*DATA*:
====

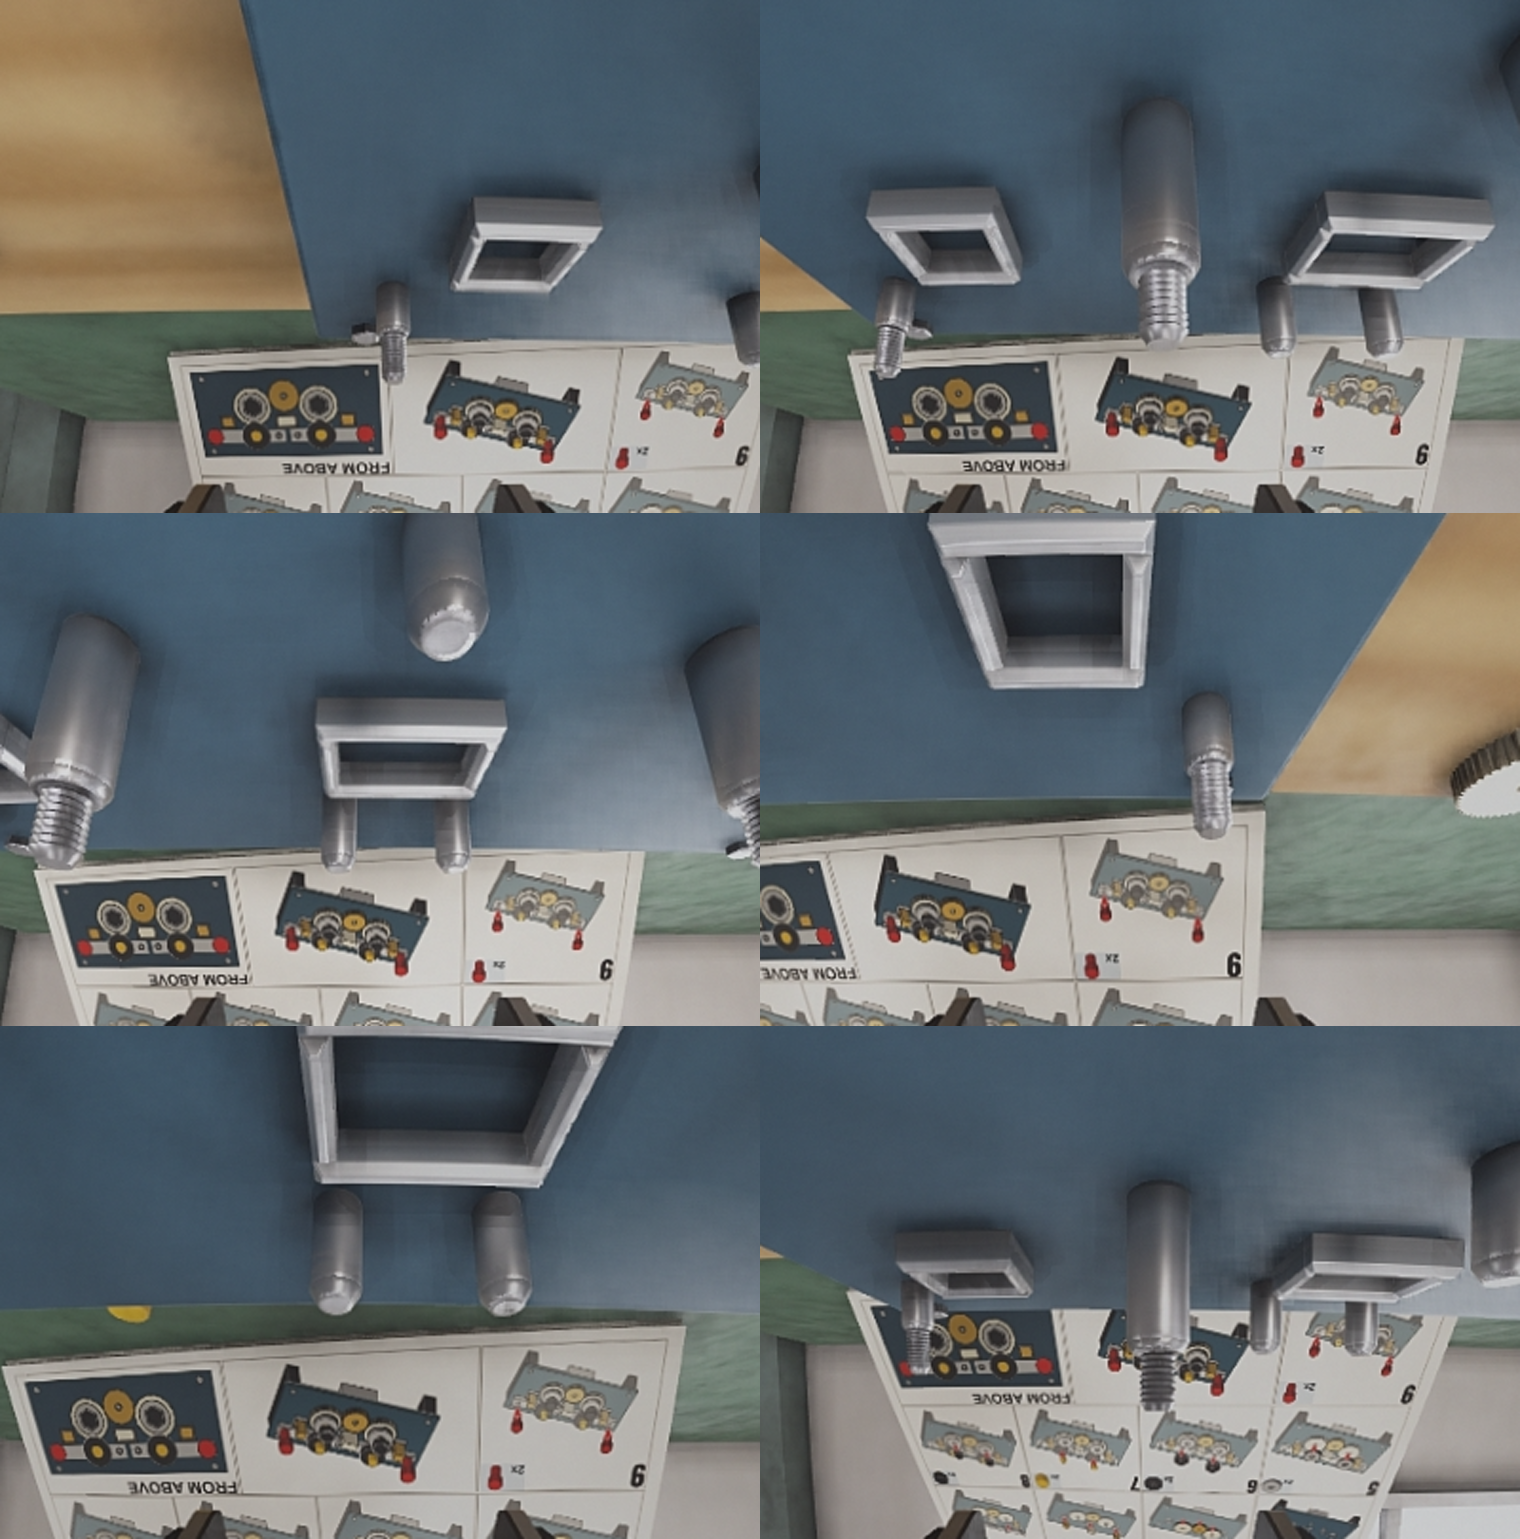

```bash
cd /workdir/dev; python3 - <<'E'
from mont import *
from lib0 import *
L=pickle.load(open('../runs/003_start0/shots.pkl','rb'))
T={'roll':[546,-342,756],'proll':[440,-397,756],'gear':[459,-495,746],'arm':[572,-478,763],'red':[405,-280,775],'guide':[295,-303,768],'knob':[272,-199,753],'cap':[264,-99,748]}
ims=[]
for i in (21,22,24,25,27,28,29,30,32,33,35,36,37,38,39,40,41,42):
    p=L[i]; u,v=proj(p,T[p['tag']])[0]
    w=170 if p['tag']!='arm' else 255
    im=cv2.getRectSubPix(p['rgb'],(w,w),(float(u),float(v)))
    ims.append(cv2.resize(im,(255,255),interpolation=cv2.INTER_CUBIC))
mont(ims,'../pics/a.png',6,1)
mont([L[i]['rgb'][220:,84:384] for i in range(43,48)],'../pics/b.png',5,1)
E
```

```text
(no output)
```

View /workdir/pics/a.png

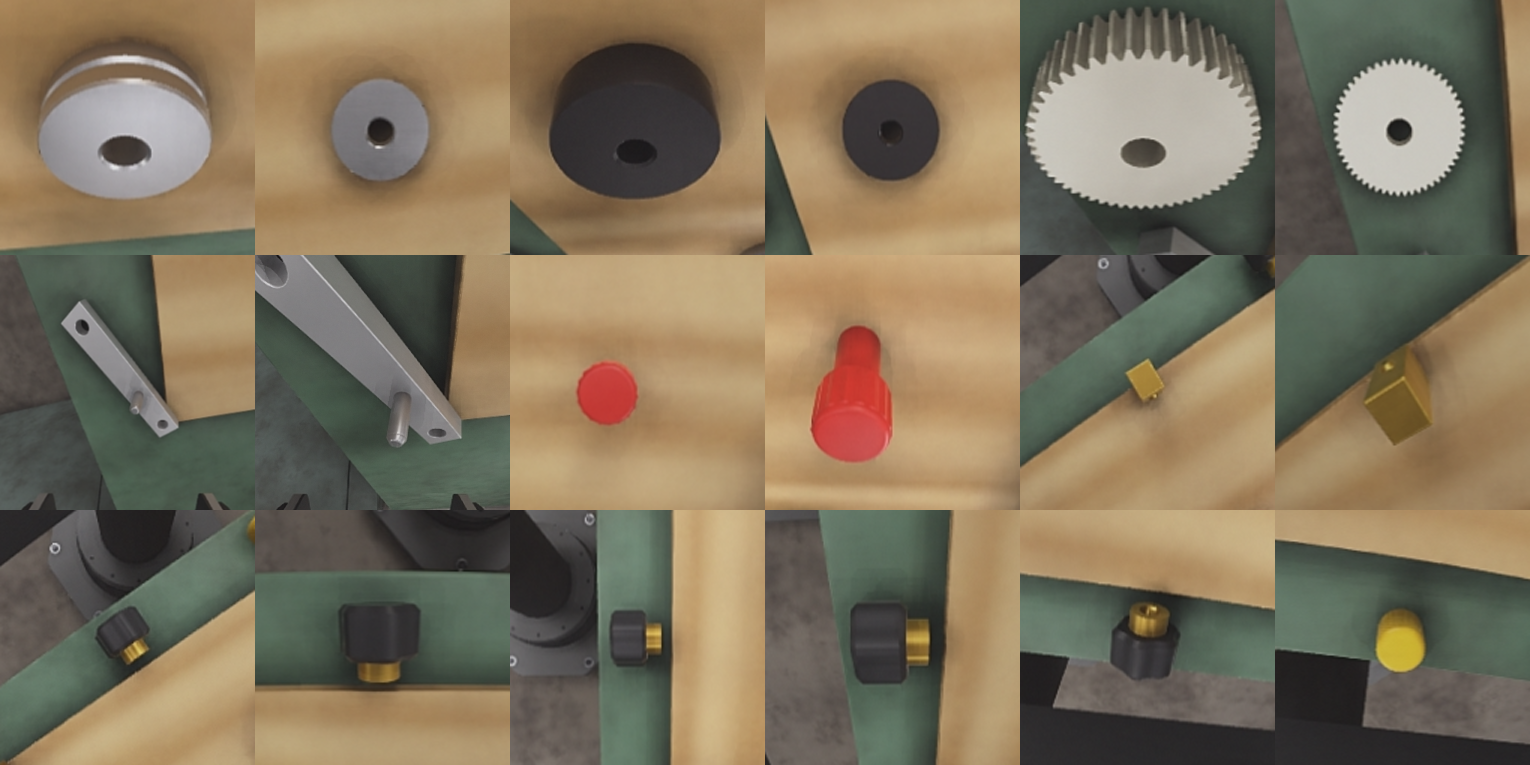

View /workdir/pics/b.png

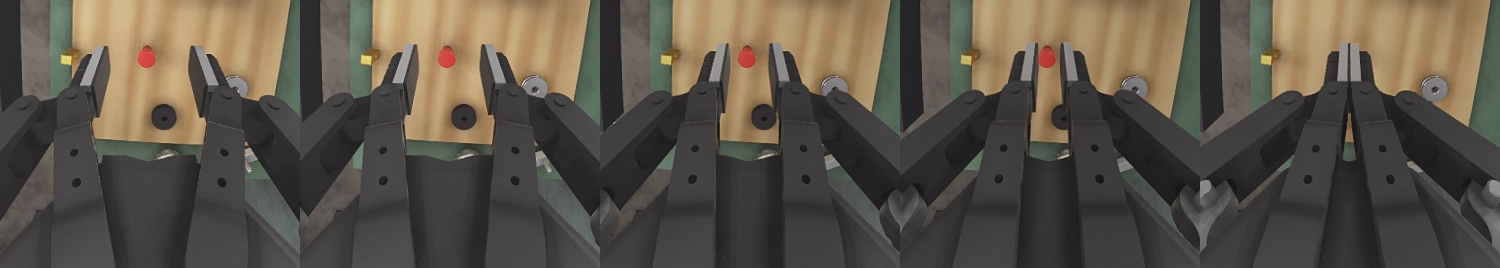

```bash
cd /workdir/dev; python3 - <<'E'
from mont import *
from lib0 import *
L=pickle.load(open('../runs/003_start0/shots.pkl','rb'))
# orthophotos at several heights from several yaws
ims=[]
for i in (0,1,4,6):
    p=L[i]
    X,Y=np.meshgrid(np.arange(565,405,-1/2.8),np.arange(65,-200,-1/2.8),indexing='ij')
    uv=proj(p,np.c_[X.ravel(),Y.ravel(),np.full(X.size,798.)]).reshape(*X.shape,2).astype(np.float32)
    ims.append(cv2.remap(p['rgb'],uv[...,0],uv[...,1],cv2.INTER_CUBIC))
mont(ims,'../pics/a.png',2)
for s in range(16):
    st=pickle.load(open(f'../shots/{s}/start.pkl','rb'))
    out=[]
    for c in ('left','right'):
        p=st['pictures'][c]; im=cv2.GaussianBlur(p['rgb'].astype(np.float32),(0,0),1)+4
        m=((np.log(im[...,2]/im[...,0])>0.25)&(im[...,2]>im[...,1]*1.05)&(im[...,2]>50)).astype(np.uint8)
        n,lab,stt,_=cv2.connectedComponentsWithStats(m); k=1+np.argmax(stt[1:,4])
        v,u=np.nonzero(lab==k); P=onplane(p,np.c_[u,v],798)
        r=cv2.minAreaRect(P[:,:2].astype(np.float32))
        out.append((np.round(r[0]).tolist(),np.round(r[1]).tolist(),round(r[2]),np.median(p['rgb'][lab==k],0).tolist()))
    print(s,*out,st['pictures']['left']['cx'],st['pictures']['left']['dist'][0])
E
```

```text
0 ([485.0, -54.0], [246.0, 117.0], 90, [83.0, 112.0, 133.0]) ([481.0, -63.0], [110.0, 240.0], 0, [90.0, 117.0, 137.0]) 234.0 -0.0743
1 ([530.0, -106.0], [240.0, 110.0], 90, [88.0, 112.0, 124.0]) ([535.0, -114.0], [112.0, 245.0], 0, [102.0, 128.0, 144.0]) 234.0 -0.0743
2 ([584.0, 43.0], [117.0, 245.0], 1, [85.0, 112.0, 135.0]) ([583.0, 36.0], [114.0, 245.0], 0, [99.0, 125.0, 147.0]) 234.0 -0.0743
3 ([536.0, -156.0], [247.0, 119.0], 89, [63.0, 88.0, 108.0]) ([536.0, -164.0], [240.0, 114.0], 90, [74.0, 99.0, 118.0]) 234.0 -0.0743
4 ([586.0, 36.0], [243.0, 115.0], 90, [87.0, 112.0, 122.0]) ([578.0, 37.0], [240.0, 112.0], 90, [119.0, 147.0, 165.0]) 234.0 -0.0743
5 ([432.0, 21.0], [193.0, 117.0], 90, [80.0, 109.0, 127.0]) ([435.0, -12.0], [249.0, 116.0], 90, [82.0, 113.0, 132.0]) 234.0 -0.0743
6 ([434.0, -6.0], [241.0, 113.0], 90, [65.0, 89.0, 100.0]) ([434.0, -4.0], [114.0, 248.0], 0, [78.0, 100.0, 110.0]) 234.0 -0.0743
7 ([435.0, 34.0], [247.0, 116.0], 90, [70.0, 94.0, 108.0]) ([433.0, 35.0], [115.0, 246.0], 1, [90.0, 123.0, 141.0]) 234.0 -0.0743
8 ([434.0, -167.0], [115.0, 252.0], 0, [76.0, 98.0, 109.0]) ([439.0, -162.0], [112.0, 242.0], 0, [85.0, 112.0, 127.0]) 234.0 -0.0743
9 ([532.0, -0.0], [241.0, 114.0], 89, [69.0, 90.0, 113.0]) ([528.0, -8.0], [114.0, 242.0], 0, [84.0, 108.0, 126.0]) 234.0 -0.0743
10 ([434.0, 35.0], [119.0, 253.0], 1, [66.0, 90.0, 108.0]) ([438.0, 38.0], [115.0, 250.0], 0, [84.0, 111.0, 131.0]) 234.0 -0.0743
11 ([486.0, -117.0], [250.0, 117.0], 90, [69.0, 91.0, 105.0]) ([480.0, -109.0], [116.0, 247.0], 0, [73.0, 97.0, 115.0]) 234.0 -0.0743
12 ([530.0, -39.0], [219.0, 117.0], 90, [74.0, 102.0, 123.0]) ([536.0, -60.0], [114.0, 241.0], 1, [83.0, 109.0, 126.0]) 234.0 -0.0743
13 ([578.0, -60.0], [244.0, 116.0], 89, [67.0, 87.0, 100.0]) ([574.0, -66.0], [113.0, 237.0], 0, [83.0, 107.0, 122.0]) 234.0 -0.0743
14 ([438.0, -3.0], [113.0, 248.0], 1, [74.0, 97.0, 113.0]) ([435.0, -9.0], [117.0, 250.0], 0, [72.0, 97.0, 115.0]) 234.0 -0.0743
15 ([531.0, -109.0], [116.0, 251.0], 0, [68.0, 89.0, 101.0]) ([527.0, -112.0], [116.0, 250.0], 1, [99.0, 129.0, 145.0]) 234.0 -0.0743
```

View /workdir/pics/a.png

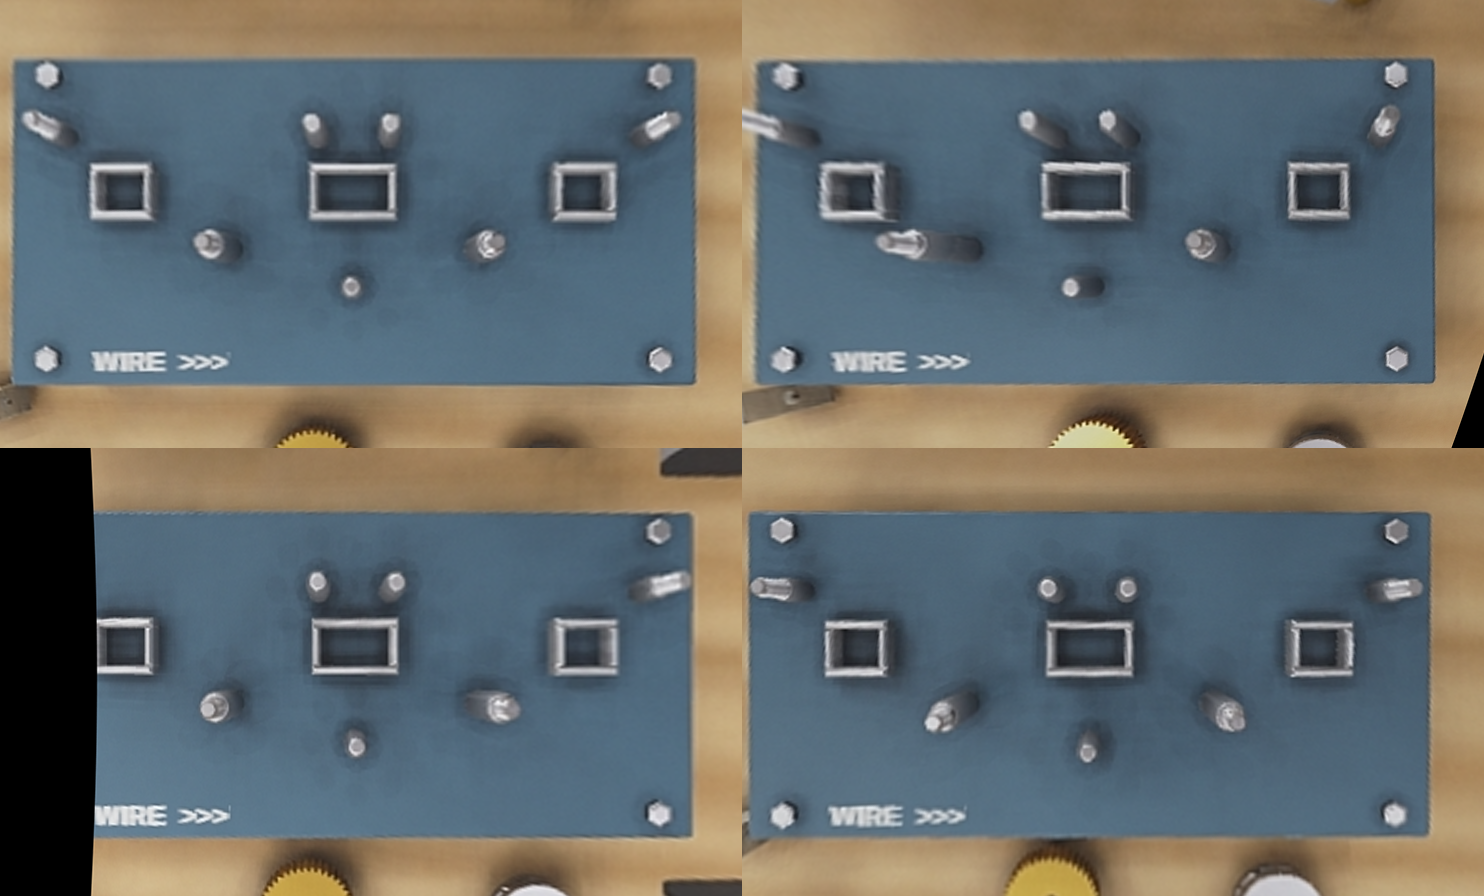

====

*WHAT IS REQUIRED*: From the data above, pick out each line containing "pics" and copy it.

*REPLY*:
mont(ims,'../pics/a.png',6,1)
mont([L[i]['rgb'][220:,84:384] for i in range(43,48)],'../pics/b.png',5,1)
View /workdir/pics/a.png
View /workdir/pics/b.png
mont(ims,'../pics/a.png',2)
View /workdir/pics/a.png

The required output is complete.